= 2005–06 LNAH season =

Canadian ice hockey league season

The 2005–06 LNAH season was the 10th season of the Ligue Nord-Américaine de Hockey (before 2004 the Quebec Semi-Pro Hockey League), a minor professional league in the Canadian province of Quebec.
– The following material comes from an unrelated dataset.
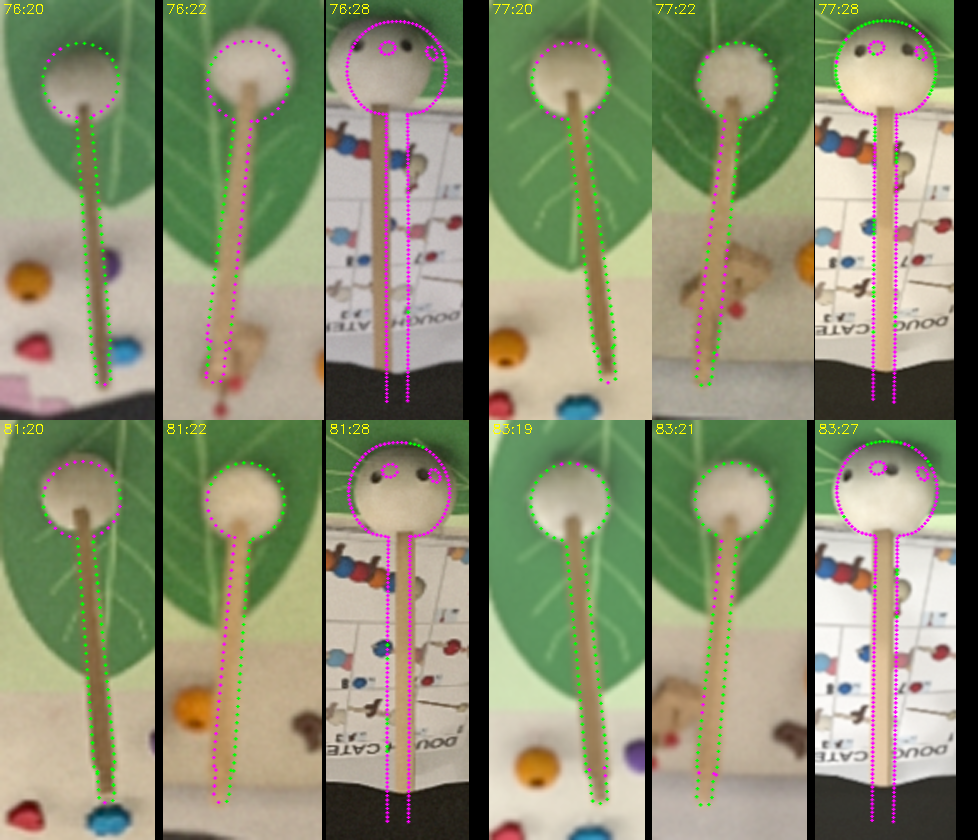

Nine teams participated in the regular season, and Saint-Francois de Sherbrooke won the league title.

==Regular season==

|  | GP | W | L | OTL | SOL | GF | GA | Pts |
|---|---|---|---|---|---|---|---|---|
| Radio X de Québec | 56 | 43 | 12 | 1 | 0 | 291 | 196 | 87 |
| Saint-François de Sherbrooke | 56 | 36 | 13 | 3 | 4 | 248 | 174 | 79 |
| Caron & Guay de Trois-Rivières | 56 | 33 | 14 | 0 | 9 | 209 | 176 | 75 |
| Dragons de Verdun | 56 | 31 | 19 | 2 | 4 | 272 | 235 | 68 |
| Mission de Sorel-Tracy | 56 | 27 | 24 | 4 | 1 | 222 | 223 | 59 |
| Prolab de Thetford Mines | 56 | 25 | 25 | 1 | 5 | 216 | 228 | 56 |
| CRS Express de Saint-Georges | 56 | 24 | 29 | 1 | 2 | 222 | 261 | 51 |
| Chiefs de Laval | 56 | 19 | 33 | 4 | 0 | 217 | 283 | 42 |
| Cristal de Saint-Hyacinthe | 56 | 14 | 39 | 1 | 2 | 180 | 301 | 31 |

== Coupe Futura-Playoffs ==
Won by Saint-François de Sherbrooke.